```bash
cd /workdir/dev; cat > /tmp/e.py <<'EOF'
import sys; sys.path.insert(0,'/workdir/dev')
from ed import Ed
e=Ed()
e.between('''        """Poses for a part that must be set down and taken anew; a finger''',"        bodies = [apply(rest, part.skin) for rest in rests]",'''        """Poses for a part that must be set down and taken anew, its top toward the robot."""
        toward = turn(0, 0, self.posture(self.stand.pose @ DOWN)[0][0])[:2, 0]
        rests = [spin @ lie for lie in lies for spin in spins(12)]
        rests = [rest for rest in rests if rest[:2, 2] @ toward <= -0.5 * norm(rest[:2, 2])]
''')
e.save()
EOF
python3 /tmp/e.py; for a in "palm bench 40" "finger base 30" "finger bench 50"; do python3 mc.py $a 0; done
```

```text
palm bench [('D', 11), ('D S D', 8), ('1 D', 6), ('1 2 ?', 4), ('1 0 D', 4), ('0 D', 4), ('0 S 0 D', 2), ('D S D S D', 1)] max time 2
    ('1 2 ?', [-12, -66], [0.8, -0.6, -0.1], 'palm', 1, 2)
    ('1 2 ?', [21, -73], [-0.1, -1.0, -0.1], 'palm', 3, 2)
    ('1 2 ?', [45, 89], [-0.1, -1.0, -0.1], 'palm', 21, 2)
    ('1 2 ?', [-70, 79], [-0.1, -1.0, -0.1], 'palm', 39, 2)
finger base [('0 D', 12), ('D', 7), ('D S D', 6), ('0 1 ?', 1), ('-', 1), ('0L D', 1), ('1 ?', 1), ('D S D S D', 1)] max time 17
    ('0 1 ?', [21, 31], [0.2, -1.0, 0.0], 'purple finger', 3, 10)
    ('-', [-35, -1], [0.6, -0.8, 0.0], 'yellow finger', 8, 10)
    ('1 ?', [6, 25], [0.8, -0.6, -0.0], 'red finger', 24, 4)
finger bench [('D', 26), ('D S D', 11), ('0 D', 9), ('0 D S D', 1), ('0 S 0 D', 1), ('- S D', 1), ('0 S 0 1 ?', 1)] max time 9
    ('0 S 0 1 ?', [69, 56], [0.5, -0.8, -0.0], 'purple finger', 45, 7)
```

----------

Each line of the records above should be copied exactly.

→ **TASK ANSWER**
```bash
cd /workdir/dev; cat > /tmp/e.py <<'EOF'
import sys; sys.path.insert(0,'/workdir/dev')
from ed import Ed
e=Ed()
e.between('''        """Poses for a part that must be set down and taken anew; a finger''',"        bodies = [apply(rest, part.skin) for rest in rests]",'''        """Poses for a part that must be set down and taken anew, its top toward the robot."""
        toward = turn(0, 0, self.posture(self.stand.pose @ DOWN)[0][0])[:2, 0]
        rests = [spin @ lie for lie in lies for spin in spins(12)]
        rests = [rest for rest in rests if rest[:2, 2] @ toward <= -0.5 * norm(rest[:2, 2])]
''')
e.save()
EOF
python3 /tmp/e.py; for a in "palm bench 40" "finger base 30" "finger bench 50"; do python3 mc.py $a 0; done
```

```text
palm bench [('D', 11), ('D S D', 8), ('1 D', 6), ('1 2 ?', 4), ('1 0 D', 4), ('0 D', 4), ('0 S 0 D', 2), ('D S D S D', 1)] max time 2
    ('1 2 ?', [-12, -66], [0.8, -0.6, -0.1], 'palm', 1, 2)
    ('1 2 ?', [21, -73], [-0.1, -1.0, -0.1], 'palm', 3, 2)
    ('1 2 ?', [45, 89], [-0.1, -1.0, -0.1], 'palm', 21, 2)
    ('1 2 ?', [-70, 79], [-0.1, -1.0, -0.1], 'palm', 39, 2)
finger base [('0 D', 12), ('D', 7), ('D S D', 6), ('0 1 ?', 1), ('-', 1), ('0L D', 1), ('1 ?', 1), ('D S D S D', 1)] max time 17
    ('0 1 ?', [21, 31], [0.2, -1.0, 0.0], 'purple finger', 3, 10)
    ('-', [-35, -1], [0.6, -0.8, 0.0], 'yellow finger', 8, 10)
    ('1 ?', [6, 25], [0.8, -0.6, -0.0], 'red finger', 24, 4)
finger bench [('D', 26), ('D S D', 11), ('0 D', 9), ('0 D S D', 1), ('0 S 0 D', 1), ('- S D', 1), ('0 S 0 1 ?', 1)] max time 9
    ('0 S 0 1 ?', [69, 56], [0.5, -0.8, -0.0], 'purple finger', 45, 7)
```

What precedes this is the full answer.